Carbonylation of [Cp^tt₂Zr(μ₃-S)₂{Rh(nbd)}₂] under atmospheric pressure gave the carbonyl complex [Cp^tt₂Zr(μ₃-S)₂{Rh(CO)₂}₂]. This complex was also prepared by reacting [Cp^tt₂Zr(SH)₂] with a variety of rhodium–carbonyl complexes. Thus, the reactions of [Cp^tt₂Zr(SH)₂] with two molar equivalents of [Rh(acac)(CO)₂], or with [{Rh(μ-Cl)(CO)₂}₂] in the presence of a slight excess of NEt₃, gave [Cp^tt₂Zr(μ₃-S)₂{Rh(CO)₂}₂]. The ZrRh₂core of the compound [Cp^tt₂Zr(μ₃-S)₂{Rh(CO)₂}₂] has been established by X-ray diffraction methods [37–38]. The related iridium carbonyl complex [Cp^tt₂Zr(μ₃-S)₂{Ir(CO)₂}₂] was obtained from the reaction of [Cp^tt₂Zr(SH)₂] with two molar equivalents of the anionic complex [IrCl₂(CO)₂]^– in the presence of a slight excess of NEt₃ (Fig. 11 ) [39]. This [Cp^tt₂Zr(μ₃-S)₂{Ir(CO)₂}₂] complex reacted with 1,2-bis(diphenylphosphino)ethane (dppe) yielding selectively the ion-pair [Ir(CO)(dppe)₂][Cp^tt₂Zr(μ-S)₂Ir(CO)₂]. A related heterobimetallic anion [Cp*₂Zr(μ-S)₂Rh(CO)₂]^– has been previously reported [40]. Apart from the above-mentioned reaction, the ZrM₂ triangular core in the heterotrinuclear carbonyl clusters [Cp^tt₂Zr(μ₃-S)₂{M(CO)₂}₂] (M = Rh, Ir) is usually maintained in the replacement reactions of carbonyl groups by P-donor ligands. The outcome of these reactions depends on the character of the P-donor ligands. Thus, the replacement reactions with the short-bite bidentate bis(diphenylphosphino)methane (dppm) ligand are stereoselective, and the products [Cp^tt₂Zr(μ₃-S)₂{M(CO)}₂(μ-dppm)] are cleanly obtained as a single isomer. In contrast, the disubstituted complexes [Cp^tt₂Zr(μ₃-S)₂{Rh(CO)(P(OR)₃)}₂] (P(OR)₃ = P(OMe)₃ and P(OPh)₃) are obtained as mixtures of the transoid and cisoid isomers, which exhibit a restricted rotation of the Cp^tt rings [38].

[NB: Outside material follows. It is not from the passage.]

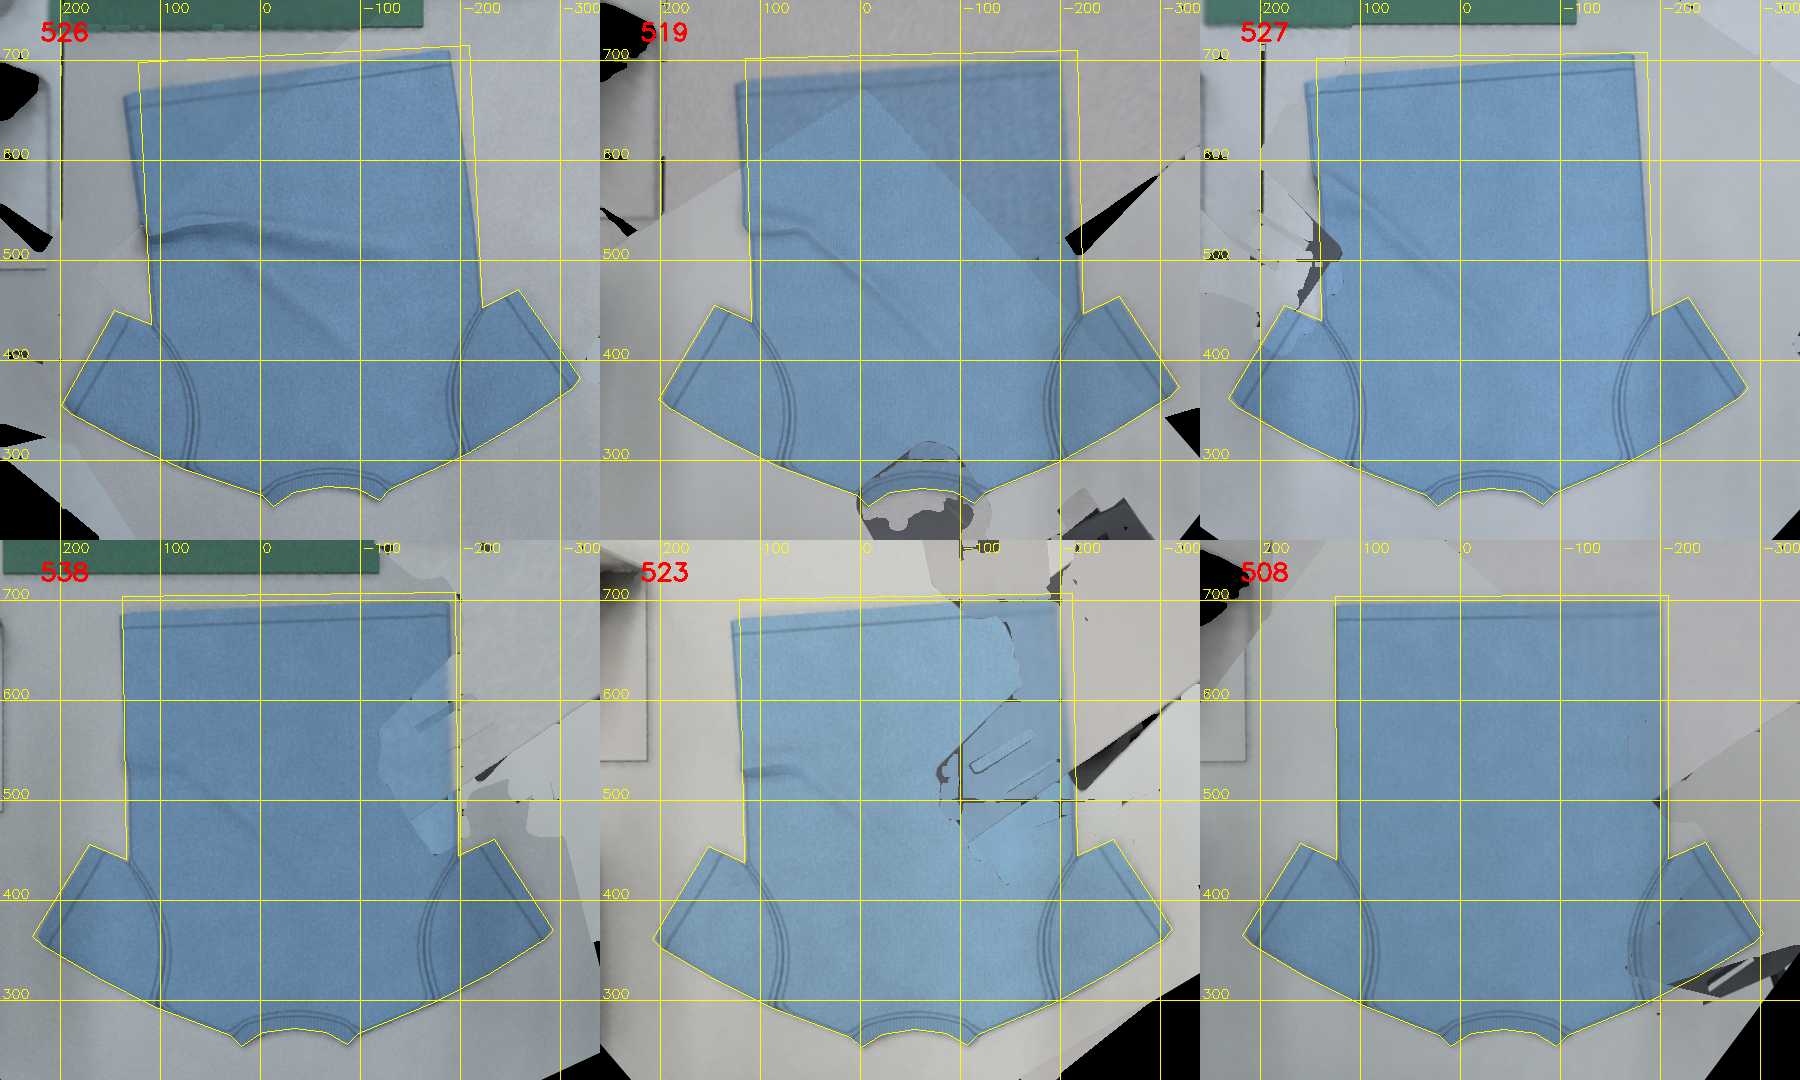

3.3 Heterotrimetallic ZrIrRh carbonyl complexes

Interestingly, the heterodinuclear anion [Cp^tt₂Zr(μ-S)₂Ir(CO)₂]^– is capable of acting as a metalloligand towards d⁸ metal centres allowing the syntheses of novel Zr–Ir–Rh heterotrimetallic complexes (Fig. 11). Thus, this anion reacted with [{Rh(μ-Cl)(cod)}₂], yielding the complex [Cp^tt₂Zr(μ₃-S)₂{Ir(CO)₂}{Rh(cod)}], which has been characterised by X-ray diffraction methods. The structure showed a triangular ZrIrRh core capped on both sides by two symmetrical μ₃-sulphido ligands. Although no significant d⁰–d⁸ bonding interactions are detected, the Rh···Ir distance, 2.8205(10) Å, suggested the presence of a significative d⁸–d⁸ metal–metal interaction. A remarkable feature of this heterometallic complex is the fully staggered relative disposition of the Cp^tt ligands observed in the solid state, while in CDCl₃ solution two interconverting rotamers are detected in a 3:1 ratio. The major rotamer showed a staggered disposition of the tert -butyl groups, as found in the solid state, whilst the spectroscopic information for the minor isomer suggested an eclipsed conformation. As expected, the carbonylation of [Cp^tt₂Zr(μ₃-S)₂{Ir(CO)₂}{Rh(cod)}] gave the heterotrimetallic compound [Cp^tt₂Zr(μ₃-S)₂{Ir(CO)₂}{Rh(CO)₂}] (Fig. 11). This complex can also be obtained in one-pot synthesis by successive additions of dppe and the anion [RhCl₂(CO)₂]^– to the heterobimetallic [Cp^tt₂Zr(μ₃-S)₂{Ir(CO)₂}₂] compound [39].